Cinq candidats à la rétrocession se sont manifestés après l’appel à candidature : M. F B, M. X de D E, M. I J, le Z des frères A et M. K L.
Après avis du comité technique départemental des Côtes d’Armor, la SAFER a décidé, le 31 mai 2017, de rétrocéder la propriété agricole à M. B.
Le 15 juin 2017, la commissaire du gouvernement auprès de la DRAAF a informé la SAFER qu’elle ne s’opposait pas à la cession.
L’acte de vente avec substitution a été signé le 28 juillet 2017 et la décision de rétrocession a été publiée courant août 2017.
Le 23 août 2017, la SAFER a informé M. de D E que sa candidature n’a pas été retenue.
Le 22 février 2018, celui-ci a assigné la SAFER devant le tribunal de grande instance de D Brieuc en annulation de la décision de rétrocession.
Par jugement du 3 septembre 2019, le tribunal de grande instance a :
— prononcé la nullité de la décision de rétrocession prise par la SAFER de Bretagne, d’une propriété rurale située à Lamballe (22), lieudit Meslin, d’une surface de 43 ha 95 a à M. B en date du 31 mai 2017, notifiée le 23 août 2017 à M. de D E,
— condamné la SAFER aux dépens et à payer à M. de D E la somme de 1800 euros au titre de
l’article 700 du code de procédure civile,
— débouté les parties de leurs autres demandes.
La SAFER a fait appel le 8 octobre 2019 de l’ensemble des chefs du jugement.
Elle expose ses moyens et ses demandes dans ses dernières conclusions notifiées et remises au greffe le 8 janvier 2020 auxquelles il est renvoyé en application de l’article 455 alinéa 1 du code de procédure civile.

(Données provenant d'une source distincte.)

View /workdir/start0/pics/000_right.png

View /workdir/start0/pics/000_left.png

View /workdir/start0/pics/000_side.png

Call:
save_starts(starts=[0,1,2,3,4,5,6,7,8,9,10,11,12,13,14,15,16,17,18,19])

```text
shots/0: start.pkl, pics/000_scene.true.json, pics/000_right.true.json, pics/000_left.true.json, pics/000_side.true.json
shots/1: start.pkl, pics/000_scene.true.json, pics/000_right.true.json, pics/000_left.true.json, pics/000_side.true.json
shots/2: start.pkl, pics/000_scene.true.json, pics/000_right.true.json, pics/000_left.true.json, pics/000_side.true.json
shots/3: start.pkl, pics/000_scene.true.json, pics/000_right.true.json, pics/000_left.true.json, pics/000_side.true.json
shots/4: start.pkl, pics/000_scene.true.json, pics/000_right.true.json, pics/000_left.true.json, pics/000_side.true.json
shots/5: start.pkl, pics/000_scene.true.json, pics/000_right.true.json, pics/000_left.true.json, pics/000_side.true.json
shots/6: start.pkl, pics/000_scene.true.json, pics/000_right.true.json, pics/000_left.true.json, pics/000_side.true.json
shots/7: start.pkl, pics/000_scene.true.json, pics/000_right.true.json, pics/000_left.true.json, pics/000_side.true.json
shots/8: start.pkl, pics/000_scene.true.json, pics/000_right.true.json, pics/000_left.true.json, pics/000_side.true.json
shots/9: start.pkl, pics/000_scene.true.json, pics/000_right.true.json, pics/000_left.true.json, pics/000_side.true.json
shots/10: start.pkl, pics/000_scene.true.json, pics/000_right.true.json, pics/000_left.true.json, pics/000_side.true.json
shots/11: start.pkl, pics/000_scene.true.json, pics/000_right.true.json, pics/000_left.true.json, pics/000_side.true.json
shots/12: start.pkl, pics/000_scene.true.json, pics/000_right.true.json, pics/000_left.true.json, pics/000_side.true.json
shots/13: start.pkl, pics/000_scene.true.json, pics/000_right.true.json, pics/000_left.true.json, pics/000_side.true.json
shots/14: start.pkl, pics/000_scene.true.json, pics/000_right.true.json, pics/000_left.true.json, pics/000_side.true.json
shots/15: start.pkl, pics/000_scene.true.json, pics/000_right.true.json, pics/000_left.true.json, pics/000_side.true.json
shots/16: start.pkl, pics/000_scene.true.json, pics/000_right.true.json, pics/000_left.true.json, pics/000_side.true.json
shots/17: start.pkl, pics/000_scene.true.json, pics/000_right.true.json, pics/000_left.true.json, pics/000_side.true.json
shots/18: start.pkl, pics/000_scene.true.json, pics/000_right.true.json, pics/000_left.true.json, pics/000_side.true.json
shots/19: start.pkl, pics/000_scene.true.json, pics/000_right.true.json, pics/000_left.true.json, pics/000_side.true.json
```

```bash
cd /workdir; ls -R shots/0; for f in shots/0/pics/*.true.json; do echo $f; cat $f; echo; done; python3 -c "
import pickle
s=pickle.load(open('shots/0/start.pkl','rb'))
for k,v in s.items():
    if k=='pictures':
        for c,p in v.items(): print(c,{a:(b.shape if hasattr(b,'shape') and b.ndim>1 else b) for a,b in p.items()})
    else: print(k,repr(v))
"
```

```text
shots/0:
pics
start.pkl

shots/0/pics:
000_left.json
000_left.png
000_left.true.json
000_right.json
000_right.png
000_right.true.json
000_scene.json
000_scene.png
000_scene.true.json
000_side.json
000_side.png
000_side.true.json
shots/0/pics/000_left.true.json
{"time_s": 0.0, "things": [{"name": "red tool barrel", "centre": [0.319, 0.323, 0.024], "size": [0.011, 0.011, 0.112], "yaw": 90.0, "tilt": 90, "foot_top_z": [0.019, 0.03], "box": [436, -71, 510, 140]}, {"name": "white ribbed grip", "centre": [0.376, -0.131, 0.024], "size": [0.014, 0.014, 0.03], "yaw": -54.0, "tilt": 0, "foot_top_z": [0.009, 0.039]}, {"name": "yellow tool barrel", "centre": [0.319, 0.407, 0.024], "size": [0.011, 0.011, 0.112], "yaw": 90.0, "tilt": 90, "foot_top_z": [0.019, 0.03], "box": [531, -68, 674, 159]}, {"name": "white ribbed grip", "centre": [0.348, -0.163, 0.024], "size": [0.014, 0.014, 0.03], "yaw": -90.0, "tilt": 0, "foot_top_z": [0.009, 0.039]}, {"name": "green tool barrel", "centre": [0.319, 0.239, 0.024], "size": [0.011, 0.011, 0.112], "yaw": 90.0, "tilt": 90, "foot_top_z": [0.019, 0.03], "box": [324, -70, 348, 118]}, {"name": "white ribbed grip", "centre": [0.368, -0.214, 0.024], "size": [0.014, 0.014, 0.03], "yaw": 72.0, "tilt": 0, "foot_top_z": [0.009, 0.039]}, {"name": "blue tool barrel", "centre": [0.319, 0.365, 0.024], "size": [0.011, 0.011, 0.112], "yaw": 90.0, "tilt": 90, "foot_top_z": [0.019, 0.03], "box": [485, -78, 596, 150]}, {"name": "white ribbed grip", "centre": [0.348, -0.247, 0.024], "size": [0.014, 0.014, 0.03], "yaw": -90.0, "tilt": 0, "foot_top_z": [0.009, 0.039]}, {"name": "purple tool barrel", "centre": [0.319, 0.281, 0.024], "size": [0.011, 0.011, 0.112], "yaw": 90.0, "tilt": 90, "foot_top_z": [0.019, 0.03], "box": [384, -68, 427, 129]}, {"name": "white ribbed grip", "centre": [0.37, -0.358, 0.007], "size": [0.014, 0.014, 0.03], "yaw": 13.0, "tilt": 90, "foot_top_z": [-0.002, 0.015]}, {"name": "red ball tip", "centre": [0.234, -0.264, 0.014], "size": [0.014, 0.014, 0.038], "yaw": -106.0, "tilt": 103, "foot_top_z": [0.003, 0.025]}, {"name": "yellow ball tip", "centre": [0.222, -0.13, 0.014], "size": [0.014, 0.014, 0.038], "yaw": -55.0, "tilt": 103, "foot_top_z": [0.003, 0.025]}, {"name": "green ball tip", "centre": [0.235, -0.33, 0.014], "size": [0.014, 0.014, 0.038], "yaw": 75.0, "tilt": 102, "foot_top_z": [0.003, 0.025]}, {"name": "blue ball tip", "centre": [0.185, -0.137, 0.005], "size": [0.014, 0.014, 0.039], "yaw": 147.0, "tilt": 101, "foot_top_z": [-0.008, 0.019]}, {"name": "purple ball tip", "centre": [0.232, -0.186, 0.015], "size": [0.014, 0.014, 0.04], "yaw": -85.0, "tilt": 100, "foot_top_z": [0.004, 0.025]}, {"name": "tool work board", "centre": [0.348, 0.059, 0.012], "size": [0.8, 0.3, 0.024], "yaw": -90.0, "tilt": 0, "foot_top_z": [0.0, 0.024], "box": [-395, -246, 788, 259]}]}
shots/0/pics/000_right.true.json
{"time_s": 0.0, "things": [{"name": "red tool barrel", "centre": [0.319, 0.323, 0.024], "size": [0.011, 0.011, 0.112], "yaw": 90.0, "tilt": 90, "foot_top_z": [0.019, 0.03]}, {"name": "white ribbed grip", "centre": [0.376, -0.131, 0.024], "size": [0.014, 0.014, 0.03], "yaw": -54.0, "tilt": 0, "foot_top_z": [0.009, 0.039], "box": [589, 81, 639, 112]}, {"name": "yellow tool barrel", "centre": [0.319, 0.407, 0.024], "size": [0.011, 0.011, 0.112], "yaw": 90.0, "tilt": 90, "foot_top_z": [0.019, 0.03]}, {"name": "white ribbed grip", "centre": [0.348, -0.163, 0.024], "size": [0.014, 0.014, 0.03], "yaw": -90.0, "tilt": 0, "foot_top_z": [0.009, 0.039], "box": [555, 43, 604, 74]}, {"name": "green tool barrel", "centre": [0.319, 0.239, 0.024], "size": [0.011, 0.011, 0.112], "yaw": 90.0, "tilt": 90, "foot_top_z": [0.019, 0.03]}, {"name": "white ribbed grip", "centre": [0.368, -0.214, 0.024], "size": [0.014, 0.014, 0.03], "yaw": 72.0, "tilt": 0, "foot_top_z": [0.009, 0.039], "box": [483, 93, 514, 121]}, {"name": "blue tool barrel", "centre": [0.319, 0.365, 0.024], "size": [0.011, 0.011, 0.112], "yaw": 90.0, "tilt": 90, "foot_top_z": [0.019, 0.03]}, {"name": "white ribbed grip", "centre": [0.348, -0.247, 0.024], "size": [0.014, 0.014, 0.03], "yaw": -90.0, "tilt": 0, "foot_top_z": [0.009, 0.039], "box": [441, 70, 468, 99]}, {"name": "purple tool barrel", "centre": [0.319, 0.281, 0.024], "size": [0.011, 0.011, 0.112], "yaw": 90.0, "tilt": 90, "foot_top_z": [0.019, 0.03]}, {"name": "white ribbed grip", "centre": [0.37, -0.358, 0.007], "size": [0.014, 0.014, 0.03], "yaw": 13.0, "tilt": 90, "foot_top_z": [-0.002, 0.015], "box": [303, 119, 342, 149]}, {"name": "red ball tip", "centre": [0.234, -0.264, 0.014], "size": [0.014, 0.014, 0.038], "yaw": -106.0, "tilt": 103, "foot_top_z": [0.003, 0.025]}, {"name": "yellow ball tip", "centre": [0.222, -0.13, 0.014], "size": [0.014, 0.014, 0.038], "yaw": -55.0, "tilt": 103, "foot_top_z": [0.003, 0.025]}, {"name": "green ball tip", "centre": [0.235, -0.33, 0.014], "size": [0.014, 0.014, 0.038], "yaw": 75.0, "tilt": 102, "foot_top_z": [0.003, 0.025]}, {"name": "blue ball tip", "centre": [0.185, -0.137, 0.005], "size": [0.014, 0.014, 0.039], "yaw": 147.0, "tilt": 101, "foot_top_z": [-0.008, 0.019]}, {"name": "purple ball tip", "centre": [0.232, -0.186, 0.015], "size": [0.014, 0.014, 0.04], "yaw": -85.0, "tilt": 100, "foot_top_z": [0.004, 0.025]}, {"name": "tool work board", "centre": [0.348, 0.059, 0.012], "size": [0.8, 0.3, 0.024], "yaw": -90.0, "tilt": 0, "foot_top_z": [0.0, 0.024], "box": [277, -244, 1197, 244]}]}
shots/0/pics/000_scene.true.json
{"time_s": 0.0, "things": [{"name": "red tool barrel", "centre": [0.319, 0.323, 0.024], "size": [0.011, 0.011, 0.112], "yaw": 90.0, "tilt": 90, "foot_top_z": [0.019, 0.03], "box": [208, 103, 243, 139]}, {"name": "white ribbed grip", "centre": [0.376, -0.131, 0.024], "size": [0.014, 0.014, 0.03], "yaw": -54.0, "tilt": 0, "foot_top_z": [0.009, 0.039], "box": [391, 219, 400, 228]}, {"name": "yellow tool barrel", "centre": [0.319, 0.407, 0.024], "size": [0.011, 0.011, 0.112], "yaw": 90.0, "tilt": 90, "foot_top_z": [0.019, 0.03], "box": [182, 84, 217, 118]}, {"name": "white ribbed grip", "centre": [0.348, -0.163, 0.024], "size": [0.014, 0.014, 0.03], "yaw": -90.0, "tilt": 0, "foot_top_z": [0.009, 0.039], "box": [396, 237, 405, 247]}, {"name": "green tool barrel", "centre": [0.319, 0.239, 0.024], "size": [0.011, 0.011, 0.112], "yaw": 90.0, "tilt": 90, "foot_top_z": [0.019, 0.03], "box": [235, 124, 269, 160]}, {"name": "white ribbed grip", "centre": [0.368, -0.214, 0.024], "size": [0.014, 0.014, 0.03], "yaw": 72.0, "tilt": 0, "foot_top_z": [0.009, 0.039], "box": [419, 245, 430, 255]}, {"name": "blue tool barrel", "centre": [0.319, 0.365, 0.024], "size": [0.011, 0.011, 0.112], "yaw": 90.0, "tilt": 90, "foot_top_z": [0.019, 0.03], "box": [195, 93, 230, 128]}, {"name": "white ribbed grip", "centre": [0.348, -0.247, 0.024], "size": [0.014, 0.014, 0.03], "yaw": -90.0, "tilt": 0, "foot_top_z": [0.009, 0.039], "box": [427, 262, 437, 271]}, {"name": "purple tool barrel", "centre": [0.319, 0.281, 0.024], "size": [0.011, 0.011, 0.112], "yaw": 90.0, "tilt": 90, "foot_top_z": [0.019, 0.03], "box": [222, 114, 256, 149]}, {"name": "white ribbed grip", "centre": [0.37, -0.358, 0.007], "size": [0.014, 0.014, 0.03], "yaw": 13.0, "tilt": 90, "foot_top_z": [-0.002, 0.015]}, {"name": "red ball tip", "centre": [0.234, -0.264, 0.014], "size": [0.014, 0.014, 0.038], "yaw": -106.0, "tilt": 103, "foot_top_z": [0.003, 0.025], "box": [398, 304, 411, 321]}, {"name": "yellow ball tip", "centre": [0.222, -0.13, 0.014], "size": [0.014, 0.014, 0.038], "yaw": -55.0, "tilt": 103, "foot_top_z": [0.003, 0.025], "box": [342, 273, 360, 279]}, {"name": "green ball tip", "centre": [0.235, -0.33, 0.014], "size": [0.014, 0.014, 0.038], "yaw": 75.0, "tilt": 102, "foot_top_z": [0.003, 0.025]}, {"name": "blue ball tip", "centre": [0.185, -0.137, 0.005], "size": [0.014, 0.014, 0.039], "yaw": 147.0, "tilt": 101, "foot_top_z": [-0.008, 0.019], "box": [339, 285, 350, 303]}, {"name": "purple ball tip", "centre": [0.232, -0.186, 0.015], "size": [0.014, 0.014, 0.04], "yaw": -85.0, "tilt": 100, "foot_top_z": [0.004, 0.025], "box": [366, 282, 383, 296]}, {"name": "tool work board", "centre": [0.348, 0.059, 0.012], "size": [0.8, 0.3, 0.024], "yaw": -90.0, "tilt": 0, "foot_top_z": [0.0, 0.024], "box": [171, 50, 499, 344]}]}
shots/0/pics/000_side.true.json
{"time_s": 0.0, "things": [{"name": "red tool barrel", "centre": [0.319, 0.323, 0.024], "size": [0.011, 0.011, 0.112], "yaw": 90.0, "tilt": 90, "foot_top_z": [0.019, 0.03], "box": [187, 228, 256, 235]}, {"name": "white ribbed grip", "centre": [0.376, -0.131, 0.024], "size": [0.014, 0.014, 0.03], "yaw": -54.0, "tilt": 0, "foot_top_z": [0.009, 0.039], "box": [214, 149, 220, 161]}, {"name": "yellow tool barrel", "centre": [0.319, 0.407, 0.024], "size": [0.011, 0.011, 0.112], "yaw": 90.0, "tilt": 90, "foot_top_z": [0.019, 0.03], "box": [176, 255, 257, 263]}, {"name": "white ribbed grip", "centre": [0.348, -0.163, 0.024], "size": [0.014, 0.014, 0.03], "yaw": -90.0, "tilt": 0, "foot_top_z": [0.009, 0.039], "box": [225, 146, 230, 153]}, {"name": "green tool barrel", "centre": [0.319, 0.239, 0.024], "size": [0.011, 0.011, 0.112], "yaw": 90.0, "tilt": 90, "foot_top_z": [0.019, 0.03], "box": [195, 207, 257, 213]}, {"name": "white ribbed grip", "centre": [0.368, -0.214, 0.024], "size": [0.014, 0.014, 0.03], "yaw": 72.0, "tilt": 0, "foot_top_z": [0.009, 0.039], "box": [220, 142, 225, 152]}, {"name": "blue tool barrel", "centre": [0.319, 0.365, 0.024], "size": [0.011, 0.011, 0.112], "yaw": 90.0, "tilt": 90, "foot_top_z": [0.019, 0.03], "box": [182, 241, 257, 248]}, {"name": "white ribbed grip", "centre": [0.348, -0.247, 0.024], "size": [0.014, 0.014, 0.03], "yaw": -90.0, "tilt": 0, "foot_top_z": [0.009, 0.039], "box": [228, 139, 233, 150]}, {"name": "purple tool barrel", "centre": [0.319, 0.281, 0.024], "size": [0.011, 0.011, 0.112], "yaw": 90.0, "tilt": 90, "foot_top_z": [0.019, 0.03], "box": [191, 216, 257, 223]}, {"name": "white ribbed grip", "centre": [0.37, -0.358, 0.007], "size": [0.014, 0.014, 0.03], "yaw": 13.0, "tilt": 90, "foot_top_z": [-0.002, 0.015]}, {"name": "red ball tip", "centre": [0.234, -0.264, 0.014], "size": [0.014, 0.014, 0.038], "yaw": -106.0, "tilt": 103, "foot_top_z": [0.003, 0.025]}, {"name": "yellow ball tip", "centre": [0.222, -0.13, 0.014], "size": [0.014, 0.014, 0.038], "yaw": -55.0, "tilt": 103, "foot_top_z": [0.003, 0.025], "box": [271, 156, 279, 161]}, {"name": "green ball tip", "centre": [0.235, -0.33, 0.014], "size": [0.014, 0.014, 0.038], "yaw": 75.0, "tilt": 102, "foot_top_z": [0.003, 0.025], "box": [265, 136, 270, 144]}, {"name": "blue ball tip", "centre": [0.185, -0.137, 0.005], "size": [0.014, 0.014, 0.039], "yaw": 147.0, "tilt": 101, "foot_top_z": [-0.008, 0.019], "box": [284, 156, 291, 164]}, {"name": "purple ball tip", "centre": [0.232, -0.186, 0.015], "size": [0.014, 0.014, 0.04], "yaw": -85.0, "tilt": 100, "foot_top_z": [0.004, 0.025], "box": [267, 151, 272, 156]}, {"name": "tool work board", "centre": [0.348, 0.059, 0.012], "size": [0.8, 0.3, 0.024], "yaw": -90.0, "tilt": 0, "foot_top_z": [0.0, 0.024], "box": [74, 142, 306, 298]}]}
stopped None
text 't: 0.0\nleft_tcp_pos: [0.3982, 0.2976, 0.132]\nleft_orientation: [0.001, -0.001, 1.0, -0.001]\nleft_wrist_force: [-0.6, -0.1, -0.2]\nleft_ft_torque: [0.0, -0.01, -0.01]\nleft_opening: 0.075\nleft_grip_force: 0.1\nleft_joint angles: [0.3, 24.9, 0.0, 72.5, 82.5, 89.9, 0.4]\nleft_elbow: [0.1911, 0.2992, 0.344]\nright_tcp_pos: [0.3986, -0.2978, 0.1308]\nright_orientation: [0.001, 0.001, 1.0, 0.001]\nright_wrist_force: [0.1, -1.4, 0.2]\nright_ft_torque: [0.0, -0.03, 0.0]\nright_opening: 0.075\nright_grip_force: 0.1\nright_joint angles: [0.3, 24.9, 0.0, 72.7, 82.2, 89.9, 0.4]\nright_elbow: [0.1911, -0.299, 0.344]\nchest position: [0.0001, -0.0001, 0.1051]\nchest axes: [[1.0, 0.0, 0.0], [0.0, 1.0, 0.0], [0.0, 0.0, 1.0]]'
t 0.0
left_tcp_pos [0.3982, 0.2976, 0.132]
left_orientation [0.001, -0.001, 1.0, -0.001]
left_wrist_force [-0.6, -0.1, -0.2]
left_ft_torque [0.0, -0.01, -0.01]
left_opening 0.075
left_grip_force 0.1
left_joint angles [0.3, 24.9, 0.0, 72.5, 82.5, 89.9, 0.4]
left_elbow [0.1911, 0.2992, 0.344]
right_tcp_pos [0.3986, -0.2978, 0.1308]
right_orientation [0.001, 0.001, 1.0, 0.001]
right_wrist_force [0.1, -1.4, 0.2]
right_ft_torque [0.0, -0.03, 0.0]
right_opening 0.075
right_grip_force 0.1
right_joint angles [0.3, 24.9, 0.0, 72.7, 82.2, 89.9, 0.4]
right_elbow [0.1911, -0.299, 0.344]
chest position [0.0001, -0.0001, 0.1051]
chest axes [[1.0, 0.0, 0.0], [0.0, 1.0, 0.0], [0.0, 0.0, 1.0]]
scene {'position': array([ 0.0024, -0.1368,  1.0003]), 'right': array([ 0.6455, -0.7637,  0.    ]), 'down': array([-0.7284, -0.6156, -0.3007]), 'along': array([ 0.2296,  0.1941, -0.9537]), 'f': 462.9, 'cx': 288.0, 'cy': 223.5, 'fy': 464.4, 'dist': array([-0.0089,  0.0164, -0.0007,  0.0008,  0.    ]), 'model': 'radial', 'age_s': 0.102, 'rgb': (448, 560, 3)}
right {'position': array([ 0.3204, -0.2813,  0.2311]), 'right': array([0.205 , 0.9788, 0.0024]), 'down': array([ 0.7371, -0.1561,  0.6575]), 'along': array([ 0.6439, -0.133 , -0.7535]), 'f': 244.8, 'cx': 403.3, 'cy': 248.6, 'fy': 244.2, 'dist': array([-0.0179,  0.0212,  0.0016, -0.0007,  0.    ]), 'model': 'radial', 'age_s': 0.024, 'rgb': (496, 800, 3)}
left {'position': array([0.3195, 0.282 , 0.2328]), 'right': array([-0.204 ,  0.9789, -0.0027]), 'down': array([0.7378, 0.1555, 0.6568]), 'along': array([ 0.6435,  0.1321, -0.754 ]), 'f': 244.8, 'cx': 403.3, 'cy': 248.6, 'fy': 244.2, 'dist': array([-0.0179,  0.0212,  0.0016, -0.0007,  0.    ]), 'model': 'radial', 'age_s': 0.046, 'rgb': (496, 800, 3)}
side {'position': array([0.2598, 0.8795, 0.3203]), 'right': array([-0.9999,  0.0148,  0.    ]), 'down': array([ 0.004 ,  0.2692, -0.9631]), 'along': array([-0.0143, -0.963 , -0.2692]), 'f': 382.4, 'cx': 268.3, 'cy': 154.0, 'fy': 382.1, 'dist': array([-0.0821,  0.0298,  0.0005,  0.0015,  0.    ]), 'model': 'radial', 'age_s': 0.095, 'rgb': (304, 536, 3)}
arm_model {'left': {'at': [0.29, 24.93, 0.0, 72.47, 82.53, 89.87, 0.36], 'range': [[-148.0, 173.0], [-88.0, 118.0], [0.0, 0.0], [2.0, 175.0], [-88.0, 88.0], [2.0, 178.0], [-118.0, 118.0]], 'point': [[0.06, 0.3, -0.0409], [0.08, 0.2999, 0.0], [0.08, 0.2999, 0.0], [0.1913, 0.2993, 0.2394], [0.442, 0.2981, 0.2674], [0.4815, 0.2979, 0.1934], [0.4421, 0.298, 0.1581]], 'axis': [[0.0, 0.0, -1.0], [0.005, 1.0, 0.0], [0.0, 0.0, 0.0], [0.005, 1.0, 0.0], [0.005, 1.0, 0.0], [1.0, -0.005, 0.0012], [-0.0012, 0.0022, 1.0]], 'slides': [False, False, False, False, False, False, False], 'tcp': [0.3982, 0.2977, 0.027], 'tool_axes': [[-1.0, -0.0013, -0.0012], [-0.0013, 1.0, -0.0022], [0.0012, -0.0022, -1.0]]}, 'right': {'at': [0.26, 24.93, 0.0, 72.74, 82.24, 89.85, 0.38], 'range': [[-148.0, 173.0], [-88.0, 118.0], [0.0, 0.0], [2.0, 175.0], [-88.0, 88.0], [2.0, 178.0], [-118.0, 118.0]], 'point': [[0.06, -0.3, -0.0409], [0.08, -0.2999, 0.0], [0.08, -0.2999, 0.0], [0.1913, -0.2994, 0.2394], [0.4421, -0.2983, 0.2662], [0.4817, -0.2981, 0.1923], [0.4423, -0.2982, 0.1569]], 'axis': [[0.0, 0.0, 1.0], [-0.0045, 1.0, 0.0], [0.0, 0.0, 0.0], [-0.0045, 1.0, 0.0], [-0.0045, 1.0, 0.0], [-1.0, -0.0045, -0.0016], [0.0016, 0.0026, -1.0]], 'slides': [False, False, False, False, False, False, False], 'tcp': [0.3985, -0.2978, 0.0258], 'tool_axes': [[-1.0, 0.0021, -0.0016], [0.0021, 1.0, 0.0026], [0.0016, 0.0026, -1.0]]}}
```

Elle demande à la cour de :
— infirmer le jugement,
— débouter M.de D E de l’ensemble de ses demandes,
— le condamner aux dépens de première instance et d’appel et à lui payer la somme de 2500 euros au titre de l’article 700 du code de procédure civile.
M. de D E expose ses moyens et ses demandes dans ses dernières conclusions notifiées et remises au greffe le 10 décembre 2020 auxquelles il est renvoyé en application de l’article 455 alinéa 1 du code de procédure civile.
Il demande à la cour de confirmer le jugement et de condamner la SAFER aux entiers dépens et à lui payer la somme de 5000 euros au titre de l’article 700 du code de procédure civile.
MOTIFS DE L’ARRÊT
M. de D E vise dans ses conclusions les articles L143-2 et L143-3 du code rural, mais ces articles concernent le droit de préemption et l’exercice de ce droit par la SAFER. Ils ne s’appliquent pas en l’espèce, comme le soutient à juste titre la SAFER, à l’opération de rétrocession par acquisition et substitution qu’elle a réalisée dans les cadre des articles L142-1 à L142-8 du code rural sur les opérations immobilières et mobilières réalisées par la SAFER.
Ceci étant M. de D E vise également les dispositions de l’article L141-2 du code rural.
Il conclut à la nullité de la décision de rétrocession aux motifs que la SAFER n’a pas respecté les règles sur le contrôle des structures et ses missions définies à l’article L141-1 du code rural.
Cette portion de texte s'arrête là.